Some square tiles have been selected from a N x M chessboard,
building a pattern (not necessarily connected). You have the task of coloring
some of the selected tiles red and all of the others blue so that the pattern
composed by the blue tiles is a shifted copy of the
pattern composed by the red tiles.
One example is shown in the figure below (the white tiles in the left
image are the selected tiles, which are colored in the right image).
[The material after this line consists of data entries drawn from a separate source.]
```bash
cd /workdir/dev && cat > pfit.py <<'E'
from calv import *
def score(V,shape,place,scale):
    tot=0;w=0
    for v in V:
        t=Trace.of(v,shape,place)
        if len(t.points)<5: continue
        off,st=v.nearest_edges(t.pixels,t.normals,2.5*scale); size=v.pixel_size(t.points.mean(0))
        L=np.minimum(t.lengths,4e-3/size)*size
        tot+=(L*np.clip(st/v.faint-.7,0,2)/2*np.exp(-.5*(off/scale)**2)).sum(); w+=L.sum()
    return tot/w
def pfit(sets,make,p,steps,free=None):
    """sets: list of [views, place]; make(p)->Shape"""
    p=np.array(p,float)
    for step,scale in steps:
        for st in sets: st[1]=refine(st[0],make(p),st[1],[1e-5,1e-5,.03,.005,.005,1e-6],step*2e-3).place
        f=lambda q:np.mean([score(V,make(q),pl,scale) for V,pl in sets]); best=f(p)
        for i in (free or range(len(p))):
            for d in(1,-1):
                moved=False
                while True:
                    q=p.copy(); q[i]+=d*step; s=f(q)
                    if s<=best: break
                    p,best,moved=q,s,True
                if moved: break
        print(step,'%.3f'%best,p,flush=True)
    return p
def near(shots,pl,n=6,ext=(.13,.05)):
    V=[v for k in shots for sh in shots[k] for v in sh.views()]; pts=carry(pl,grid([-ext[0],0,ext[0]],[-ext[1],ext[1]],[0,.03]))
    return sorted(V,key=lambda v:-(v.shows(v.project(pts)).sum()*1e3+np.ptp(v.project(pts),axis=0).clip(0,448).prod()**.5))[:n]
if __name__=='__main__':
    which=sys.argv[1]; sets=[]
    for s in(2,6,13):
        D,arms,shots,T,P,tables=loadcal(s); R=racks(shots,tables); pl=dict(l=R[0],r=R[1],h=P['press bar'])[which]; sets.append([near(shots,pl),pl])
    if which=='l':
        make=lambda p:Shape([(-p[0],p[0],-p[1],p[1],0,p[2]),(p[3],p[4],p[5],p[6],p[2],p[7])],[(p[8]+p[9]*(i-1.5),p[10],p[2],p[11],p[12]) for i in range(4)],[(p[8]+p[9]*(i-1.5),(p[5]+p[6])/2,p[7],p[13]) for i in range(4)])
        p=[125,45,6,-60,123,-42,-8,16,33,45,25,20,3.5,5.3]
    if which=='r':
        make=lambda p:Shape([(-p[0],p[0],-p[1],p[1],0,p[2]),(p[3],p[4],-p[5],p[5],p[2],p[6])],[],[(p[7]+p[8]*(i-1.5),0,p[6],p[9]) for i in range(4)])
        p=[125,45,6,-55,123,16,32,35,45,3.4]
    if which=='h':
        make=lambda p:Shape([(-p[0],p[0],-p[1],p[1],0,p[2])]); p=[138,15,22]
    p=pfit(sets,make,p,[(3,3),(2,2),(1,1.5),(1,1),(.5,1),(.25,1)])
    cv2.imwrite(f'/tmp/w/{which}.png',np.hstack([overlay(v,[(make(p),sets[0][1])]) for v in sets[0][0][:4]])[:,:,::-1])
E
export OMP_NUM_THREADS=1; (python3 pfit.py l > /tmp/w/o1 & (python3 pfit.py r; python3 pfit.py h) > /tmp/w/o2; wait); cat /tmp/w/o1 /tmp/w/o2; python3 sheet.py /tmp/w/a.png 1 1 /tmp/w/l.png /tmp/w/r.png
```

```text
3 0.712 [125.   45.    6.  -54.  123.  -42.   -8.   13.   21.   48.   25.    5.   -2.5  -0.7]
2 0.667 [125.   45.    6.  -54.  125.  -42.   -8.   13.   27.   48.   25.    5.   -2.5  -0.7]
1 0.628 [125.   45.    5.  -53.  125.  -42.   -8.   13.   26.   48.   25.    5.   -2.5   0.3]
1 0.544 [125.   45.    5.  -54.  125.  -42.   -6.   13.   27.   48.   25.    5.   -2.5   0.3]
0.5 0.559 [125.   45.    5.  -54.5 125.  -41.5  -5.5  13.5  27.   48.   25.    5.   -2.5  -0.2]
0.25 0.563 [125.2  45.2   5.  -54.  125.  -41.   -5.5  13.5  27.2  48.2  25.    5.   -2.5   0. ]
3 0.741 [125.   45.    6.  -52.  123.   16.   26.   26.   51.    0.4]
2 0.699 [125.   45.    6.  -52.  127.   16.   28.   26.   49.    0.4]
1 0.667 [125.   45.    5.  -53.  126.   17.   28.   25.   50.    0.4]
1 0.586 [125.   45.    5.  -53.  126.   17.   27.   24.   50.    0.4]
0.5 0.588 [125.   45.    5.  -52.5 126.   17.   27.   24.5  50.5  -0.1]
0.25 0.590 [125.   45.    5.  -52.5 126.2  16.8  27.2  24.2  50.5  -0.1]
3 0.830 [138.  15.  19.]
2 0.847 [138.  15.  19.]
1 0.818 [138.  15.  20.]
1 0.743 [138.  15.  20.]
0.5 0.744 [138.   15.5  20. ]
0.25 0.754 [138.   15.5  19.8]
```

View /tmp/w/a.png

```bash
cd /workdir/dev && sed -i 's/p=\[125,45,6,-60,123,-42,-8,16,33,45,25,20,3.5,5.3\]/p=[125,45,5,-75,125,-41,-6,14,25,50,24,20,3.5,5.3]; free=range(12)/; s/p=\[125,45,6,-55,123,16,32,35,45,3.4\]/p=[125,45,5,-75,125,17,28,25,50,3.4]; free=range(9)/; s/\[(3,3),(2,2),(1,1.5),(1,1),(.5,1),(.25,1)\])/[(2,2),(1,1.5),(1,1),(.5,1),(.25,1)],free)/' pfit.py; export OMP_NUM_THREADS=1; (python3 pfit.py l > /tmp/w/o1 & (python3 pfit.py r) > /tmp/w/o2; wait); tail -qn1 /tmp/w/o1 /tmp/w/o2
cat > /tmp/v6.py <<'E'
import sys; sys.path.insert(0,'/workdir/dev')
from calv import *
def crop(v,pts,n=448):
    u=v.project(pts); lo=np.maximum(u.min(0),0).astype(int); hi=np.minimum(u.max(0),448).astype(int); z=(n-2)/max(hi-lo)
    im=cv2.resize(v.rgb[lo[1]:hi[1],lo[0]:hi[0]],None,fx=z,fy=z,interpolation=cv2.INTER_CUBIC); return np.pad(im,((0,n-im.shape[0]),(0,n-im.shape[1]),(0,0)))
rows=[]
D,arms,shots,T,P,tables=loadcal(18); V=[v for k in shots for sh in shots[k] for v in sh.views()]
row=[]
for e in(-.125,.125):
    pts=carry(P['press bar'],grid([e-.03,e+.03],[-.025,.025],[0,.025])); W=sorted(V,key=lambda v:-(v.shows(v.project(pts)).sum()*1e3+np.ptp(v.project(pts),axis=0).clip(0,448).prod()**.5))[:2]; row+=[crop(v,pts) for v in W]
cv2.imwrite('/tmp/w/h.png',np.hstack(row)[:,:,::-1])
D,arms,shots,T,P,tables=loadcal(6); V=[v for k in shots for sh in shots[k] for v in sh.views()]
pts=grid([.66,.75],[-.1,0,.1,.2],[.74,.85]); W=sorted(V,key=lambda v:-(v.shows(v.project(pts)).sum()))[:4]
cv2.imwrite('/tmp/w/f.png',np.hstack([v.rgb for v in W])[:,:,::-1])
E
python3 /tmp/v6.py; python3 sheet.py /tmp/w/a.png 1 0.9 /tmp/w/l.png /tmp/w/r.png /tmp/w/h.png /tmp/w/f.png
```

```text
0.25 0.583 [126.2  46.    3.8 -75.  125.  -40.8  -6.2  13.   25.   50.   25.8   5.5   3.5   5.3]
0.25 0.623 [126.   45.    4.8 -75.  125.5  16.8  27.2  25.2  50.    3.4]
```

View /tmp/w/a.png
You will be given a String board containing N
elements, each of them M characters long, with a character '#'
indicating that the tile in the corresponding position belongs to the
selected tiles (i.e., to be colored, the white tiles in the example
above), a character '.' indicating a tile that shall be ignored
(the gray tiles in the example above).
Return a String representing the red pattern,
cropping the image to the smallest rectangle that contains all the red tiles.
Use the character '#' to denote tiles painted in red, '.' to denote other
tiles. If there are several ways to color the tiles so that two
equal patterns are created (one in red, one in blue), use the solution
in which the red pattern has the smallest width (horizontal
distance from the leftmost red tile to the rightmost red tile). If there
are several ways with the smallest width, use the solution among them
with the smallest height (vertical distance from the uppermost red tile
to the lowermost red tile).
If there is still a tie, use the one among the tied ones that comes first
lexicographically after you concatenate the Strings representing
the solution ('#' comes before '.').
If there is no solution, return an empty String.